Напротив, перед окнами, высилось правое крыло дома. За изломами его горбатой крыши голубело, блекло и темнело небо; оттуда же спозаранок выходило солнце, заряжавшее на весь день Олежку хорошим настроением.
На уровне четвертого этажа в светлый, под слоновую кость, кирпич были вкраплены веселые аккуратные квадратики зеленых и синих изразцов, а под самым карнизом тянулась лепнина. Орнамент прерывался выточенными, по-видимому из мрамора, медальонами-горельефами с изображением сатиров, шутов, мимов и паяцев разных эпох — от Эпихарма и Плавта до Гюго и Леонкавалло. Рожи были мерзкие, издевательские и ничего, кроме страха и отвращения, не вызывали. Познавая мир, Олег разглядывал уродов в отцовский восьмикратный бинокль и удивлялся их беспринципной долговечности: шуты кривлялись, хохотали и в день 300-летия дома Романовых, и в гражданскую войну, и в студеные, голодные, кровоточащие блокадные дни. Мать гладила его по голове и называла «философом».

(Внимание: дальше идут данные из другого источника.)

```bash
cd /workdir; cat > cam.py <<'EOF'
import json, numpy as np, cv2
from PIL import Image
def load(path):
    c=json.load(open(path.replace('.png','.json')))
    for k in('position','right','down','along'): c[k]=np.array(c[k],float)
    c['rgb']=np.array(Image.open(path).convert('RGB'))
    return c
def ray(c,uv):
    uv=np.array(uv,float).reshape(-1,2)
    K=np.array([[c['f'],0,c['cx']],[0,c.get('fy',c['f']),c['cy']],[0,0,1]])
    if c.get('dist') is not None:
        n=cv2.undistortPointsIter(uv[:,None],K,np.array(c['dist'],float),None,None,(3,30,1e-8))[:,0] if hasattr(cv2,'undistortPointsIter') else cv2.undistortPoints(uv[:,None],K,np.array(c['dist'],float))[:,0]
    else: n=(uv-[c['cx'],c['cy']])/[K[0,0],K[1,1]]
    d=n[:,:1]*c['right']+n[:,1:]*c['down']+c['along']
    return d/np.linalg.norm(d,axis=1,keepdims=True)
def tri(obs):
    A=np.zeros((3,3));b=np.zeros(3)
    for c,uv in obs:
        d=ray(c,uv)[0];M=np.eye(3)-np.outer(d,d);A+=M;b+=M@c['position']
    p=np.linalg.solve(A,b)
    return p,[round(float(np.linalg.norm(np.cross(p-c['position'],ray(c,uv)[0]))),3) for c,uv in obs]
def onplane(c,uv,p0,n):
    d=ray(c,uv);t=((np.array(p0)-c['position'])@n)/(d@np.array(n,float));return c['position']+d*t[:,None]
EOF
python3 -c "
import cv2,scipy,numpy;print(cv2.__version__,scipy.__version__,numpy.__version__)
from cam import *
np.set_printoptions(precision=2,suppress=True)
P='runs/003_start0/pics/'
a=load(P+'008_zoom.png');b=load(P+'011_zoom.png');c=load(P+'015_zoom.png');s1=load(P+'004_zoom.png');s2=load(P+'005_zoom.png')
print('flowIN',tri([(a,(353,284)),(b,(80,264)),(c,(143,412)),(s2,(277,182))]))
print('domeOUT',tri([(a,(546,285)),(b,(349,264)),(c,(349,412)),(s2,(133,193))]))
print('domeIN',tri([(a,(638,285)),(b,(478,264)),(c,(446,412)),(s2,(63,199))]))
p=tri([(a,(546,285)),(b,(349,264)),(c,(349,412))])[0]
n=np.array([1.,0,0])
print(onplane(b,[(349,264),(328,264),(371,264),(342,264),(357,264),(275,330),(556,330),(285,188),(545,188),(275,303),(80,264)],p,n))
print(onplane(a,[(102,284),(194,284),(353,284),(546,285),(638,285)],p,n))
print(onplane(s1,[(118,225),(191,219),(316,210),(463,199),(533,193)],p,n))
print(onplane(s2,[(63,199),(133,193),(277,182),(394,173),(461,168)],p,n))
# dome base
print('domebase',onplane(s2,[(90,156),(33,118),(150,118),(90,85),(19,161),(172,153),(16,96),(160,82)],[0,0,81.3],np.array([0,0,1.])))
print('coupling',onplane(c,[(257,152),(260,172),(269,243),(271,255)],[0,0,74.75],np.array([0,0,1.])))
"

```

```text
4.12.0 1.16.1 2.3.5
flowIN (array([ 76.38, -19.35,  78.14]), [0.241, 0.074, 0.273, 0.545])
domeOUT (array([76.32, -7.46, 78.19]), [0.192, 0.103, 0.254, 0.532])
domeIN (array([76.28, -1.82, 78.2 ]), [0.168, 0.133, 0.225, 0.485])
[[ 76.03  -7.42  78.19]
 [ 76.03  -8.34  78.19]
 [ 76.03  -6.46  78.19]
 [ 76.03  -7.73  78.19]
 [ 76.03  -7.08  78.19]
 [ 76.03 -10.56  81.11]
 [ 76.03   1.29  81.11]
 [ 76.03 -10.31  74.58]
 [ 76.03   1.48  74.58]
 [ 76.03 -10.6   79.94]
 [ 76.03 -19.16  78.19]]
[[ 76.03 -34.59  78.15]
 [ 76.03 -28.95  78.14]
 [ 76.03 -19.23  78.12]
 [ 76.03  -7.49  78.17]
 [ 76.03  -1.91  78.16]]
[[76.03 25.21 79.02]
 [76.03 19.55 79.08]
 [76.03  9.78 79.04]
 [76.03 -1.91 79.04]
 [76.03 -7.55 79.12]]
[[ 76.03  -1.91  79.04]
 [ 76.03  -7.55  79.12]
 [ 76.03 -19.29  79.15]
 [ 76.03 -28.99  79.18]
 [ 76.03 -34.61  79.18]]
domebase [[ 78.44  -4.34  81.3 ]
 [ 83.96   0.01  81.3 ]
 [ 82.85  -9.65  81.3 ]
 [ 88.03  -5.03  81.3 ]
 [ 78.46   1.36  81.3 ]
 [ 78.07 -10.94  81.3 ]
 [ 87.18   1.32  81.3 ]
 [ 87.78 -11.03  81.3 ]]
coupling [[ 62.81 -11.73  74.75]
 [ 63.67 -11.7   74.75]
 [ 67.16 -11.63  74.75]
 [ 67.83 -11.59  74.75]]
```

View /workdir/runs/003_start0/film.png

В последнюю войну, осенью, среди бела дня, в полированный цоколь у самой парадной ударил снаряд и брызнул осколками. Долго валялись, перемешавшись в пыли, а потом и в снегу, обломки металла, стекла и гранита. Мусор затем погрузили в кривобокую тележку, снег растаял и унес с собой пыль, а лилия войны застыла на стене навечно, как укор Жестокости.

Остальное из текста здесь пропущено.